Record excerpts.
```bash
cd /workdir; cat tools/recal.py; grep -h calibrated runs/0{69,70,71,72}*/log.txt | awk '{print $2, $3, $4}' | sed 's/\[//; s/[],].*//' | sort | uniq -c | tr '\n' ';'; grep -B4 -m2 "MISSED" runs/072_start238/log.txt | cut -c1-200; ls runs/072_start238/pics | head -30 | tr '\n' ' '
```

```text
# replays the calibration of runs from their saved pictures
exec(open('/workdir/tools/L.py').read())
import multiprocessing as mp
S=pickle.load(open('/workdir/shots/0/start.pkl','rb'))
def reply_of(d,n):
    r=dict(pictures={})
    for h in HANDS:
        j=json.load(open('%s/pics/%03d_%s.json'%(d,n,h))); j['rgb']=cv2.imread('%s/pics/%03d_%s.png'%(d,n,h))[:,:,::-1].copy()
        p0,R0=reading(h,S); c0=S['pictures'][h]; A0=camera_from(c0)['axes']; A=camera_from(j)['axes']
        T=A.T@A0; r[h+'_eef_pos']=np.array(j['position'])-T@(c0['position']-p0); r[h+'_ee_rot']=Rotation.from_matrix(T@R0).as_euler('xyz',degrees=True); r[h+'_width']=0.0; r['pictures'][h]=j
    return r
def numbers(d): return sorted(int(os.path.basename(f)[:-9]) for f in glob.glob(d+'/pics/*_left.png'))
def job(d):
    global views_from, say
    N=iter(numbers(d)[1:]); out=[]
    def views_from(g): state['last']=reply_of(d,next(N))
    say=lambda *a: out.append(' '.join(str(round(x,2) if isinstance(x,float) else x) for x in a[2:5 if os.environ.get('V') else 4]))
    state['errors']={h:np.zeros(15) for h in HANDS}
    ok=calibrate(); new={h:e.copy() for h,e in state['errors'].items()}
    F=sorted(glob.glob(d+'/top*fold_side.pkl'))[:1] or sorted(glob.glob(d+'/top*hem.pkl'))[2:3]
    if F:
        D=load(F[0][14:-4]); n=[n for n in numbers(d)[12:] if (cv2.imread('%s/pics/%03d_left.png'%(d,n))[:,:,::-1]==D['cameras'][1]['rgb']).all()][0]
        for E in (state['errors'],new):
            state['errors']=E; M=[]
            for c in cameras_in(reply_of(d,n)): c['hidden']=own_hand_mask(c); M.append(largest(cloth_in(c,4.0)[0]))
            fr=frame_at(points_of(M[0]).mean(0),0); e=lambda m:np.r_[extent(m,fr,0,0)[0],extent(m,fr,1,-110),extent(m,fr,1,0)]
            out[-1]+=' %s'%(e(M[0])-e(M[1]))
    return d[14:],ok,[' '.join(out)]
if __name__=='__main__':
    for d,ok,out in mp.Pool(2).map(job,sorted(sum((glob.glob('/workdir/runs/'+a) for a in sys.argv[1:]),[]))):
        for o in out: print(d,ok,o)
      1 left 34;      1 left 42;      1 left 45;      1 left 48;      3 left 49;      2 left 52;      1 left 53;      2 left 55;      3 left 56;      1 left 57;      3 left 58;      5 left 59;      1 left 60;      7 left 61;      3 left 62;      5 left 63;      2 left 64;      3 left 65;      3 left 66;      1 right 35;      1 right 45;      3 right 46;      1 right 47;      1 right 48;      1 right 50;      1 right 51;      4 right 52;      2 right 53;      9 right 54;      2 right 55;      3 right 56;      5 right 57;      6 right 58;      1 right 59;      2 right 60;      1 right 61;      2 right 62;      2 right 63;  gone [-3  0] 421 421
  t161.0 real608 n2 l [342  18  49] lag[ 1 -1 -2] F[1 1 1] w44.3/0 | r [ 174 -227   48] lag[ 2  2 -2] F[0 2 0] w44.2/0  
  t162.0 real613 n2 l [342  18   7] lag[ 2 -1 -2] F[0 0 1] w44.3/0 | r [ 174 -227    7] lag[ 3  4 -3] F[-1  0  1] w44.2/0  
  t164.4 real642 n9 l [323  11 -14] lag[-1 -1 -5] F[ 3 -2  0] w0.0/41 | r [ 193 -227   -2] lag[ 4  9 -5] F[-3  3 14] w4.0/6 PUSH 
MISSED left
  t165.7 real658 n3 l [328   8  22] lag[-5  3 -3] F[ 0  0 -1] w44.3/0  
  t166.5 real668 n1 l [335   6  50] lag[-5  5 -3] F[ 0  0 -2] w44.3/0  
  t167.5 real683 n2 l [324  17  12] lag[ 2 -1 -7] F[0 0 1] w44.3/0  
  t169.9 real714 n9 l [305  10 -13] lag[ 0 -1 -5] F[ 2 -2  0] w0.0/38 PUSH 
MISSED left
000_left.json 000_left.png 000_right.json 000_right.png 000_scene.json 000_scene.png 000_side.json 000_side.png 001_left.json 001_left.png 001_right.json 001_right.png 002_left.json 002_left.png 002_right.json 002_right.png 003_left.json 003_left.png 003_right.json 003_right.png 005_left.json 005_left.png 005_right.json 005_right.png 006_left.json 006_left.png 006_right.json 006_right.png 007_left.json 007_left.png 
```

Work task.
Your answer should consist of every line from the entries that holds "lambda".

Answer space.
    say=lambda *a: out.append(' '.join(str(round(x,2) if isinstance(x,float) else x) for x in a[2:5 if os.environ.get('V') else 4]))
            fr=frame_at(points_of(M[0]).mean(0),0); e=lambda m:np.r_[extent(m,fr,0,0)[0],extent(m,fr,1,-110),extent(m,fr,1,0)]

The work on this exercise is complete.